Dear Readers, it’s been nearly 3 months since my last post, and these are my sins…
School has been busy. Turns out getting a doctorate at Harvard requires a lot of reading and writing. Who knew?
Raising kids is exhausting (and great!). My wife and I haven’t slept through the night since July nor had a fever-free week since October. But the boys are healthy and in school (daycare) today.
I wrote and submitted my last final on Friday, and I’ve got a few weeks until classes resume, so I’m excited to start writing again.
What better topic to restart this newsletter (blog?) than grammar. Well, not grammar grammar, like the kind you learned in language arts class if you went to Catholic School like I did.
Rather, I’m talking about what David Tyack and Larry Cuban call the “grammar of schooling” in Chapter 4 of their seminal text on education reform, Tinkering Towards Utopia. Among the thousands of pages I’ve read this semester, I highly encourage this one if you’re interested in exploring the history of education reform.
The “grammar of schooling” refers to the traditions that dictate how school looks and feels, from the way grades are organized by age, to the way subjects are sectioned off and taught in isolation, to the way grades are assigned and students are seated. As Tyack and Cuban note, the “grammar of schooling” has remained “remarkably stable over the decades.”
Aside from swapping Tandy 2000s for Macbook Airs and trips to confession for trips to the museum, the K-8 school I led up until June of 2022 looked almost identical to the K-8 school I attended until June of 1996.
This template for schools has been difficult to revise. As Tyack and Cuban note, innovations to create ungraded schools, utilize space in a flexible manner, merge subjects, and encourage teacher collaboration have mostly been stymied.
Consider the history of the graded school, in which students are organized by age-bound grades. Despite early concerns that it might lead to more drop-outs and a narrow curriculum focused on end-of-year tests, it has stood the test of time since the 1870s after making obsolete the one-room school and the large, mixed-age classroom led by a master teacher.
One of the more famous attempts to rethink the graded school was the Dalton Plan, developed in the 1920s by Helen Parkhurst, a teacher and school founder who was heavily influenced by Maria Montessori. The Dalton Plan focused on elevating student choice, with monthly contracts that outlined the minimum tasks students had to complete, as well as optional, enrichment tasks. Students went to laboratories (not classrooms) to complete their activities, and their progress was displayed on large charts showing their content mastery. At its high in the 1930s, several hundred schools followed the Dalton Plan, but it had all but disappeared by 1949.
So why is it so hard to sustain these innovative approaches to schooling, especially when so few of us deeply love the rigid structure of the current grammar of schooling and the system as a whole continues to underwhelm? Tyack and Cuban identify two common challenges: reform burnout and lack of political savvy. Changing the grammar of schooling requires enormous effort from educators to change their practice and that of students. It also requires support from citizens outside of education, many of whom get politically aggressive when traditions are threatened.
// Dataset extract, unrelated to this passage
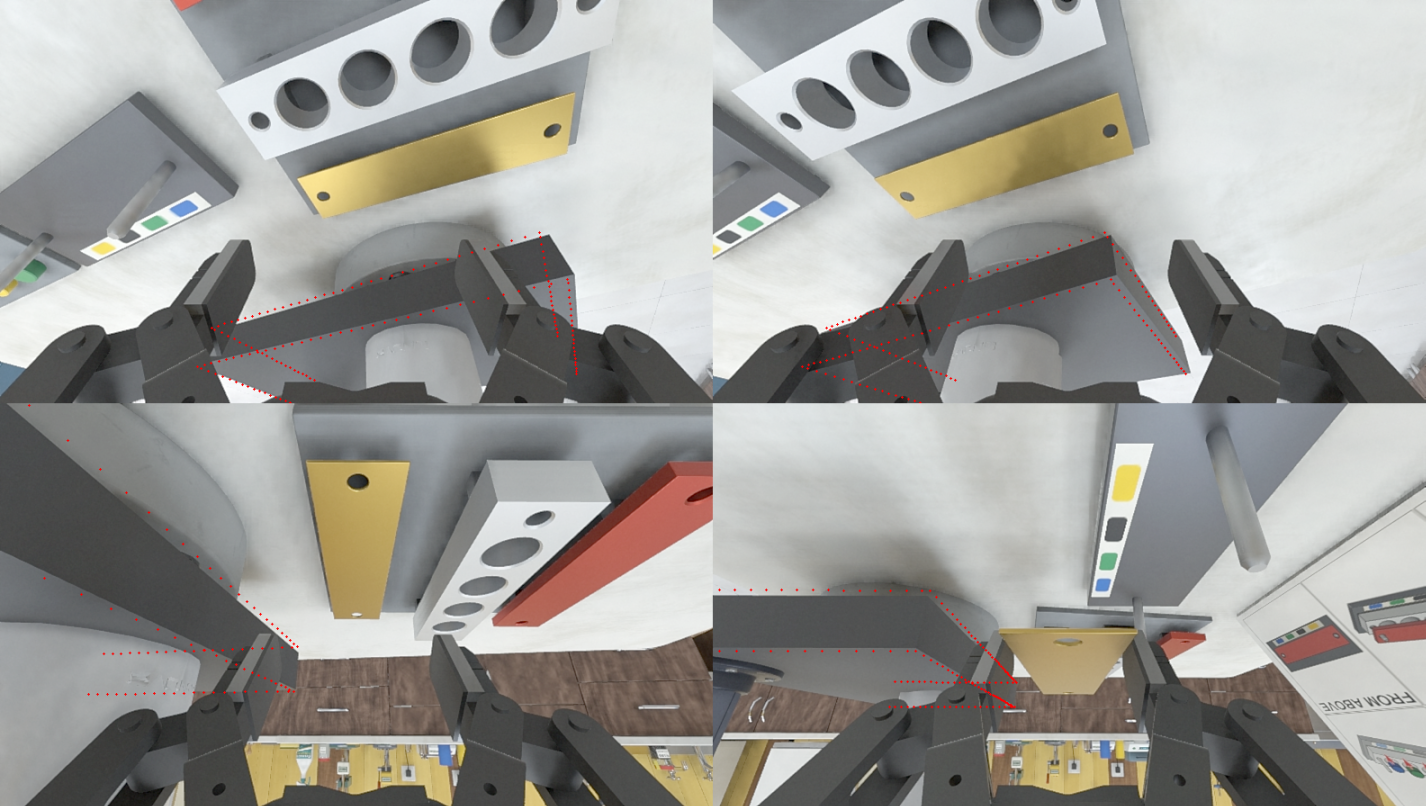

Just look at the current outrage regarding Critical Race Theory and related book banning efforts.
Changing what happens inside schools is incredibly difficult. Nearly every student, teacher, parent, school board member and citizen has an imprint of what school should like (the one they attended as a child!). Attempts to deviate from that template might garner some interest but fade quickly. If we’re going to end The Achievement Plateau, though, we’ve got to do something different. And while the grammar of schooling might be intractable, I’m wondering if the grammar of central offices might be more malleable. More on that soon.
Thanks for reading. Have a great week. Go Birds.